Die Gemeinschaftsunterkunft auf dem Gelände des ehemaligen Fliegerhorsts im Schönwalder Erlenbruch ist wieder bewohnt. Anfang Februar ist das Heim erneut ans Netz gegangen, nachdem es zum Jahresende 2017 leergezogen wurde.

Eine Hand voll Bewohner sei in der vergangenen Woche bereits eingezogen, Platz bietet die Unterkunft für maximal 160 Menschen, wie Bürgermeister Bodo Oehme (CDU) auf MAZ-Anfrage bestätigte. Der Grund: Der Landkreis Havelland, der die Unterkunft betreibt, habe mehrere Übergangsunterkünfte geschlossen und wolle die Bewohner jetzt am Schönwalder Standort zentral unterbringen, so Oehme.
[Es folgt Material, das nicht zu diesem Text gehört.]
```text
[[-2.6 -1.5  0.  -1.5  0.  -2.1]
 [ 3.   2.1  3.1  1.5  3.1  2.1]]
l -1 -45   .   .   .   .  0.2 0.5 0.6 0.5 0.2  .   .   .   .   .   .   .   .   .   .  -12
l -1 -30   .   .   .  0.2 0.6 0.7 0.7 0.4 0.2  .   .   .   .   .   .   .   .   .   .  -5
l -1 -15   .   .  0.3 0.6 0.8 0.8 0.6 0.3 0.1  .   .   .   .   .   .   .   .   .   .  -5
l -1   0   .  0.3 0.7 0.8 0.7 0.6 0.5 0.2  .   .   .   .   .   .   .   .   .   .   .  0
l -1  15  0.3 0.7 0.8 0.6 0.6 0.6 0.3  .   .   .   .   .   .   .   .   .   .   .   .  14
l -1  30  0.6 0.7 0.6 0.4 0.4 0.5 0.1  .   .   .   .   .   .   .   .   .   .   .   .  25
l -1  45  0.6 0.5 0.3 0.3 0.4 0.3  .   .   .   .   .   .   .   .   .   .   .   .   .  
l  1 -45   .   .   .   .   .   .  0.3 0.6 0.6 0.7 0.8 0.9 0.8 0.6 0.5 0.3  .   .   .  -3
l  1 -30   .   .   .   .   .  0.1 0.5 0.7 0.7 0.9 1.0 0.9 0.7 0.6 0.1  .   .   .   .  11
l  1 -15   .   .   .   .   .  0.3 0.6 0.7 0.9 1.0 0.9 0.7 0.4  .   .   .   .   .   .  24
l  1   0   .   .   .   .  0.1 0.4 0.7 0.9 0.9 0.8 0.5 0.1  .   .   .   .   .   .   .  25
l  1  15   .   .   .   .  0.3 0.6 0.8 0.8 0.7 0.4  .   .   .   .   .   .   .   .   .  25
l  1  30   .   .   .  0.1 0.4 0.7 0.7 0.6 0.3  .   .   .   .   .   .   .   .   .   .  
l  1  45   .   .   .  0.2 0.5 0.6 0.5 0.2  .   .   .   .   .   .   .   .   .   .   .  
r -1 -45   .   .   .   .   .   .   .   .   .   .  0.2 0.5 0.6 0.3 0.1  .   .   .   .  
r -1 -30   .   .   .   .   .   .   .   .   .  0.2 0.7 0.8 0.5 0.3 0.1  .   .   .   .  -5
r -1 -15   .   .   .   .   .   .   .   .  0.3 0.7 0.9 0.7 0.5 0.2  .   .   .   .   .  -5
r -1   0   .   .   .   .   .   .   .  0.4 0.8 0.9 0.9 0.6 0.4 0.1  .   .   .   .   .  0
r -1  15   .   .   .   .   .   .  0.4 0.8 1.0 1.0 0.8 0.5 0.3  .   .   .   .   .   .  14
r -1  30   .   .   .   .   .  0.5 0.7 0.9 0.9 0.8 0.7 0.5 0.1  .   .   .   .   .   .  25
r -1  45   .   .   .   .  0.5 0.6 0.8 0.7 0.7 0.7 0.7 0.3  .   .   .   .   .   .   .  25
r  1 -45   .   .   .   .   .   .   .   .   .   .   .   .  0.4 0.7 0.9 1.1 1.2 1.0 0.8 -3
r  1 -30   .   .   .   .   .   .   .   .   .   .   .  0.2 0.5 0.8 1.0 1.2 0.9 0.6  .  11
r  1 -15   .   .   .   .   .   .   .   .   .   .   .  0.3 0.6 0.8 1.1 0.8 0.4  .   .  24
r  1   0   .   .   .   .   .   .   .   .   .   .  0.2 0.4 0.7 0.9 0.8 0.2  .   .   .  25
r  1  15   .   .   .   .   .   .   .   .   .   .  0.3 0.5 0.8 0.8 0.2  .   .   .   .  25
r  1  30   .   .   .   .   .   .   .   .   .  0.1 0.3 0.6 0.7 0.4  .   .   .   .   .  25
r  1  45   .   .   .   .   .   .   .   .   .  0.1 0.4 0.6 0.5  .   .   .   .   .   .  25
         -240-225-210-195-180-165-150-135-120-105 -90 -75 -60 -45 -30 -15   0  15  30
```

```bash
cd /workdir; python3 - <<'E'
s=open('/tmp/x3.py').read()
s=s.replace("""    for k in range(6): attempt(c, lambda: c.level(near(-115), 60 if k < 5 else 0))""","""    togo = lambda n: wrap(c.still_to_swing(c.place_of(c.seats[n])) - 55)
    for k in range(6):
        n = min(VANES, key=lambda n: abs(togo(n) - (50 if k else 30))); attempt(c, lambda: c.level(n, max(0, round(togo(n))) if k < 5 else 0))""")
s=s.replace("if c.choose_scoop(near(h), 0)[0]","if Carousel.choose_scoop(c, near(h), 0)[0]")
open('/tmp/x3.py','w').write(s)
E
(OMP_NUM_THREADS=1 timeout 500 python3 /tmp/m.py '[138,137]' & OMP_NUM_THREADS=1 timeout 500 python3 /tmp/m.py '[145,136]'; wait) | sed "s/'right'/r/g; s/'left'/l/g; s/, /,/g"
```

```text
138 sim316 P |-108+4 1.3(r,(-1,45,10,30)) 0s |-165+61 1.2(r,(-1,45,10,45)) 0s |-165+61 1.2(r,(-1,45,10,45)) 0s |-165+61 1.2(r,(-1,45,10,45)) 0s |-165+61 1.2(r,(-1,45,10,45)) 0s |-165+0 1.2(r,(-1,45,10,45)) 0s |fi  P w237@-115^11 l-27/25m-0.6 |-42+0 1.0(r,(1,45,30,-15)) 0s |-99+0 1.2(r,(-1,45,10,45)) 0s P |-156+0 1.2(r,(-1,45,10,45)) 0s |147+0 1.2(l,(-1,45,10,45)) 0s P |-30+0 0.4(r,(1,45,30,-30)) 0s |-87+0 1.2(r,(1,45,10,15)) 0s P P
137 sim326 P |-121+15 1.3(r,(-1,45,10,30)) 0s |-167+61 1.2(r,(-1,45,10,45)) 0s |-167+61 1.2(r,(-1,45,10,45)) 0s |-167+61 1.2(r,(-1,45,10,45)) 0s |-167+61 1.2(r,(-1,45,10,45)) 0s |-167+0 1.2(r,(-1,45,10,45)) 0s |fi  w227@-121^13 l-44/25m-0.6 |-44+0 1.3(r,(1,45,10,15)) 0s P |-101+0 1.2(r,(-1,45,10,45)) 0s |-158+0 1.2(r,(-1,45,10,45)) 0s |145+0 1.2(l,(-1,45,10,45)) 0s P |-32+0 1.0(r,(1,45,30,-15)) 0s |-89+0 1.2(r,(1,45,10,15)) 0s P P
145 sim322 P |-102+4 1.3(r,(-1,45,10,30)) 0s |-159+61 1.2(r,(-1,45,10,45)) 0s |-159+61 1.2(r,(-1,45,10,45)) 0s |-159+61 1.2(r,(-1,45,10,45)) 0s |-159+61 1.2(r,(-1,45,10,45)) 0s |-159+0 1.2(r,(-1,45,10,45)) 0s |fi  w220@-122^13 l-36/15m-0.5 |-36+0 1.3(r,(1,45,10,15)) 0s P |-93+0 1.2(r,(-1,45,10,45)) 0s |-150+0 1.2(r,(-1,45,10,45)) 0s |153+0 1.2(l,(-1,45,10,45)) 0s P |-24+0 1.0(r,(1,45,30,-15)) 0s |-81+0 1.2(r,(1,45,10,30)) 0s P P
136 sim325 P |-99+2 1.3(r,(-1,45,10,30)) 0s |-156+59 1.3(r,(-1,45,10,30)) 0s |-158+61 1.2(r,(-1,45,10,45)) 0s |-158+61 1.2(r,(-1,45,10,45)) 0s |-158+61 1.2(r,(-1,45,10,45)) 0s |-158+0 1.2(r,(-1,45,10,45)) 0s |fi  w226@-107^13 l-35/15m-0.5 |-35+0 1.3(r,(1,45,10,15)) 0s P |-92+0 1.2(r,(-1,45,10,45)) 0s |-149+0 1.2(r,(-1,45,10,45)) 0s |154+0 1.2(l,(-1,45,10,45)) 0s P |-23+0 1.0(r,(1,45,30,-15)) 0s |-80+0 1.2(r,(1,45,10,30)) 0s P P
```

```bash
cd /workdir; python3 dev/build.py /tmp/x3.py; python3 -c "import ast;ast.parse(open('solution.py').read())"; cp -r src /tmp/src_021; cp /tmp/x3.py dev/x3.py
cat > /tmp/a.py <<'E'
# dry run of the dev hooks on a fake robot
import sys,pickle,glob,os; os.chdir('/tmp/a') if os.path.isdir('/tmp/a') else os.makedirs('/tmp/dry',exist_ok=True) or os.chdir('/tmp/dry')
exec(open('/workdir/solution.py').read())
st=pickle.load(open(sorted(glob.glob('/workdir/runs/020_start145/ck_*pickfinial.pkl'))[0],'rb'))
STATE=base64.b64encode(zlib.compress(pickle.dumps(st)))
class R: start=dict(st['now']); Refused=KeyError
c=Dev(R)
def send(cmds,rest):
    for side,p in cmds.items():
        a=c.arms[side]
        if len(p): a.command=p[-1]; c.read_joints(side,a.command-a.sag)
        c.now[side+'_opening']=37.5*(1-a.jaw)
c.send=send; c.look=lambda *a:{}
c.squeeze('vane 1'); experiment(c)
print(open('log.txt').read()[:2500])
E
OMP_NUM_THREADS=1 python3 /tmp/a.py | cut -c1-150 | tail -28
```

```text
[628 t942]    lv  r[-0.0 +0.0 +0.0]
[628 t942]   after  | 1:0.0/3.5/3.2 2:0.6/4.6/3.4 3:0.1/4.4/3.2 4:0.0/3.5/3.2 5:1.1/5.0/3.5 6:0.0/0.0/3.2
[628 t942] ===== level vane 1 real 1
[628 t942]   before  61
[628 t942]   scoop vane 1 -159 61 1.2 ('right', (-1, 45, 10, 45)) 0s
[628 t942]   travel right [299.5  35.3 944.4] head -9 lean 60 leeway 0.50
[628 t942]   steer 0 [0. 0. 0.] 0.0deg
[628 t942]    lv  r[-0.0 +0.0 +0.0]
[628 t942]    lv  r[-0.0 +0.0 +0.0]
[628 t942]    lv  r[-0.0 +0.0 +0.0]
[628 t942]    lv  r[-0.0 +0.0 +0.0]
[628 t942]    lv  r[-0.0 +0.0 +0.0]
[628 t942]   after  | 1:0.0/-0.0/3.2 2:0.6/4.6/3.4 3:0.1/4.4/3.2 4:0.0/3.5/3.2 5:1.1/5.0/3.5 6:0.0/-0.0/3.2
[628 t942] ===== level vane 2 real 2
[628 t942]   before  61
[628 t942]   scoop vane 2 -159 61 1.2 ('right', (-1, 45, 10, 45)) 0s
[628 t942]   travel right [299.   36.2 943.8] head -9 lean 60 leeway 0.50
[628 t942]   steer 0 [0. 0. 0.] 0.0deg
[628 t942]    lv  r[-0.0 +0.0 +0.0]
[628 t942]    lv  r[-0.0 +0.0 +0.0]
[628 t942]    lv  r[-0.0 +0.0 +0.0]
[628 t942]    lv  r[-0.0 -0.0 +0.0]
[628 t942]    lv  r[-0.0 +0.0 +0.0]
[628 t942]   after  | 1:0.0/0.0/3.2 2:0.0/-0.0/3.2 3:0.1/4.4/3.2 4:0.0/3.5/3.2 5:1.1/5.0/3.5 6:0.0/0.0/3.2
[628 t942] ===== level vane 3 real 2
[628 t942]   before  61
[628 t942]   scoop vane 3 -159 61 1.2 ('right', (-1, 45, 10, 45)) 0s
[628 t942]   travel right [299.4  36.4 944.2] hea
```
Die Initiative „Neue Nachbarn in Schönwalde“ könnte nun wiederbelebt werden, die Gemeinde wolle eng mit Initiative, Betreuern und Landkreis zusammenarbeiten.

Das Anfang 2016 in Containerbauweise errichtete Heim bot zeitweise bis zu 400 Menschen Platz, es war die größte Anlage, die der Landkreis Havelland zur Unterbringung von Flüchtlingen betrieb. Als der Flüchtlingsstrom abebbte, war das Heim leergezogen worden.